Most of the capital RefuAid lends is from UK-based donors, most of which provided interest-free loans. Funders include the Joseph Rowntree Foundation, the Esmée Fairbairn Foundation, Barrow Cadbury Trust, the Clothworkers’ Foundation and Comic Relief. US-based Draper Richards Kaplan Foundation also invested.
In Uganda, UGAFODE is taking a more traditional approach, providing microloans to refugee communities. The organization began lending to refugees in 2019. UGAFODE works with KIVA to buffer investors’ risk concerns with partial loan guarantees.
“There is a risk in lending refugees, but it is also a business that you can shield with guarantees,” says UGAFODE’s Florence Mutonerwa.
The organization has drawn support for its refugee work from Oikocredit, Opportunity International, Habitat for Humanity Uganda and Accion among others.
Scaling the model
For iGravity, being in the final stage of lending through its pilot fund has the firm focused on widening its geographic footprint.

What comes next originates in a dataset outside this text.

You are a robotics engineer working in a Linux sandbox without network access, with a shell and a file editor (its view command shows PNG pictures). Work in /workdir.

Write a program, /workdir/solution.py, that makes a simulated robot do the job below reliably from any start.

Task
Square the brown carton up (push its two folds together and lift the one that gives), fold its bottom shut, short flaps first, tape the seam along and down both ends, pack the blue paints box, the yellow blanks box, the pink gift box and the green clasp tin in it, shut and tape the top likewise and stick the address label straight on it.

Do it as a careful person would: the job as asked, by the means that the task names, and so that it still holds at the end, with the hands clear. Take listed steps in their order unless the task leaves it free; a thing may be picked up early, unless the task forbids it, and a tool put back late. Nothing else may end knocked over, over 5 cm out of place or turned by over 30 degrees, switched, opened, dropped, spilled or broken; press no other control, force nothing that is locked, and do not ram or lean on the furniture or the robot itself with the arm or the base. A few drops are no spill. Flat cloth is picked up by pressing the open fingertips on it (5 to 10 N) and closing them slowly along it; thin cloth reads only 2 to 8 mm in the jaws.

The firm is looking to raise $20 million to $25 million to reach refugees in other parts of East Africa and the Middle East, as well as Latin America, where Colombia in particular has taken in large numbers of economic migrants and refugees from Venezuela.
“What we are doing today is only a small drop in the ocean,” says Elmer. “The ambition and the success of what we do can only be achieved through scale.”
iGravity is looking to build a heavily layered blended-finance stack to attract that much more capital. Grants will be used as the highest-risk equity layer. Senior debt will be cushioned by a layer of subordinated debt.
It’s hoping to bring on family offices and development finance institutions as new LPs, Elmer says. “The only way we can actually attract family offices and development financiers is by giving them comfort that the risk is limited.”
Correction: A prior version of this article stated that Roots of Impact was involved in the design of iGravity’s Refugee Investment Facility. Roots of Impact was not involved.